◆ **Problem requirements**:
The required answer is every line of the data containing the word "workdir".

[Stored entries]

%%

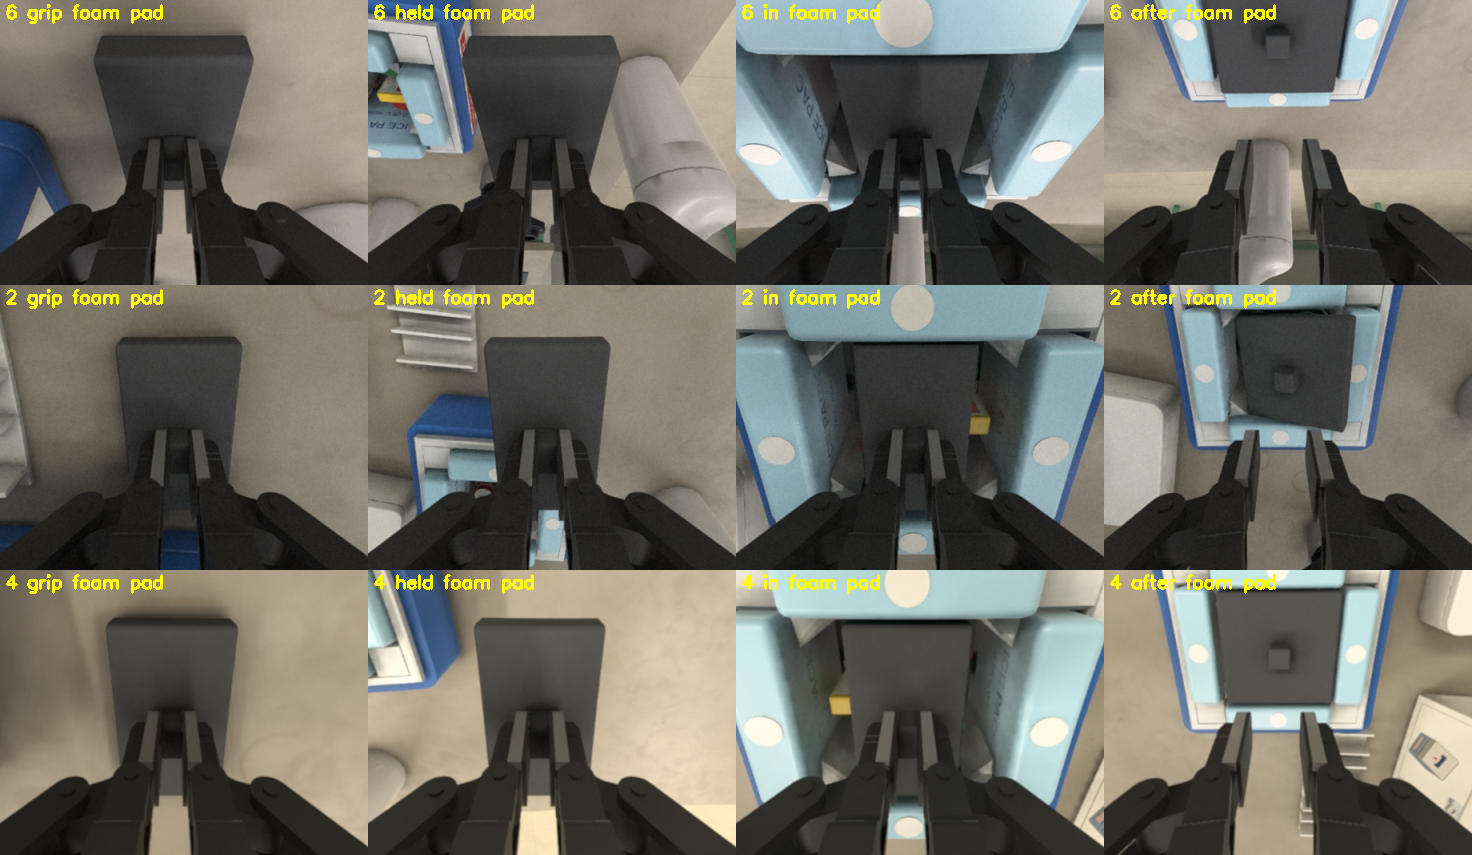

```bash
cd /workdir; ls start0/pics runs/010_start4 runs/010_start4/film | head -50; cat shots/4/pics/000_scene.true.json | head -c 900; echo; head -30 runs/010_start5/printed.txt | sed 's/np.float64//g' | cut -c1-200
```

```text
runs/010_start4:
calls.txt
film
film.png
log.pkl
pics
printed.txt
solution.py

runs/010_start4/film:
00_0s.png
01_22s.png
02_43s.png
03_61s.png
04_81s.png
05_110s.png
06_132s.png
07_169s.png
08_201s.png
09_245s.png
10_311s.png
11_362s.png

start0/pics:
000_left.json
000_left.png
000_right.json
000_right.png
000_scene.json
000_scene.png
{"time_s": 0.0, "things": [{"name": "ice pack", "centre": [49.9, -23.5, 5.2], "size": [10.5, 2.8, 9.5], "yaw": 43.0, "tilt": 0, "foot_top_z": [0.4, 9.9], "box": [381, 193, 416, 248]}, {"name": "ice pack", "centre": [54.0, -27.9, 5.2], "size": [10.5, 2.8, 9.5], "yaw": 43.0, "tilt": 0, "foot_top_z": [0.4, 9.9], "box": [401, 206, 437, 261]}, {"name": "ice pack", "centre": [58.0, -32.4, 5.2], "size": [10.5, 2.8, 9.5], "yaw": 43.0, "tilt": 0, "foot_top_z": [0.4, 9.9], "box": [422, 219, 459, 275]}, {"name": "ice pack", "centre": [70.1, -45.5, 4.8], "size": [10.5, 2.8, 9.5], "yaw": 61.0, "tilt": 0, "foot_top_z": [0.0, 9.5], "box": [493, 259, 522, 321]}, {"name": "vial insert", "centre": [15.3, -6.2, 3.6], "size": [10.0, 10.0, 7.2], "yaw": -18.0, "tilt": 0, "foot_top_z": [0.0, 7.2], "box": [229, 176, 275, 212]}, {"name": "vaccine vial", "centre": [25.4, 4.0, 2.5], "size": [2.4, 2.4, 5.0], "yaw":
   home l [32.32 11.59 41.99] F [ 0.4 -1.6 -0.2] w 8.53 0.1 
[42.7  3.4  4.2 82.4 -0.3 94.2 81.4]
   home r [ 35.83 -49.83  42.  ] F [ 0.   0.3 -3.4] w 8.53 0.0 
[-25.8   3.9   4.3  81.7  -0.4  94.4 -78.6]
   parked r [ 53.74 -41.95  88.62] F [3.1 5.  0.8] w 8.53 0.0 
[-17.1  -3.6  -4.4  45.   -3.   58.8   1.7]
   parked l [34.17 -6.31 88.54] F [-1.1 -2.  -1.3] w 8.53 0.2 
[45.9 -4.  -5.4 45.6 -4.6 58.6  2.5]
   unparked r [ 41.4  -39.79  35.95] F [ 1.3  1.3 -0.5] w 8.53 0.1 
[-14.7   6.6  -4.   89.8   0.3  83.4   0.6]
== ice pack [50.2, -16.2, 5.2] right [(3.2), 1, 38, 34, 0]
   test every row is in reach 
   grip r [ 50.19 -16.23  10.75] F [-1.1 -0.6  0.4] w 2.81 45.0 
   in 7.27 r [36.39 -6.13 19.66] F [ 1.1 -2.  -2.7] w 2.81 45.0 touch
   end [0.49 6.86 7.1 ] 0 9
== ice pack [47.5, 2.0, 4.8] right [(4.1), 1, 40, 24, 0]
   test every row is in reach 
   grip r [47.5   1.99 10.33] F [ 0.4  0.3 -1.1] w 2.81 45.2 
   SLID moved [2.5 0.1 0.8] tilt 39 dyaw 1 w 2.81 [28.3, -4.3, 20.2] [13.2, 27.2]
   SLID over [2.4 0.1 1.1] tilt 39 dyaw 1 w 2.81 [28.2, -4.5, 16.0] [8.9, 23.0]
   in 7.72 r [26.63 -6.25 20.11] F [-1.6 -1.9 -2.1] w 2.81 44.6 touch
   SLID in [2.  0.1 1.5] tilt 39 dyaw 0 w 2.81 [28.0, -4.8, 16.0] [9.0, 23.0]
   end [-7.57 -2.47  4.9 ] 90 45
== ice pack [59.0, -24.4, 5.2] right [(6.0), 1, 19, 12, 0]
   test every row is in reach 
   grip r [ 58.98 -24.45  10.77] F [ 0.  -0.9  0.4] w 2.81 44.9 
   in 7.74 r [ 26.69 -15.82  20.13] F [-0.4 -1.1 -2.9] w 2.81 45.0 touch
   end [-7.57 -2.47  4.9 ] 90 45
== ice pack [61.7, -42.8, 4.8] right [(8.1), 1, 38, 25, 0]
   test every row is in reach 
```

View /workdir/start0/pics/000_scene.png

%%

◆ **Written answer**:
cd /workdir; ls start0/pics runs/010_start4 runs/010_start4/film | head -50; cat shots/4/pics/000_scene.true.json | head -c 900; echo; head -30 runs/010_start5/printed.txt | sed 's/np.float64//g' | cut -c1-200
View /workdir/start0/pics/000_scene.png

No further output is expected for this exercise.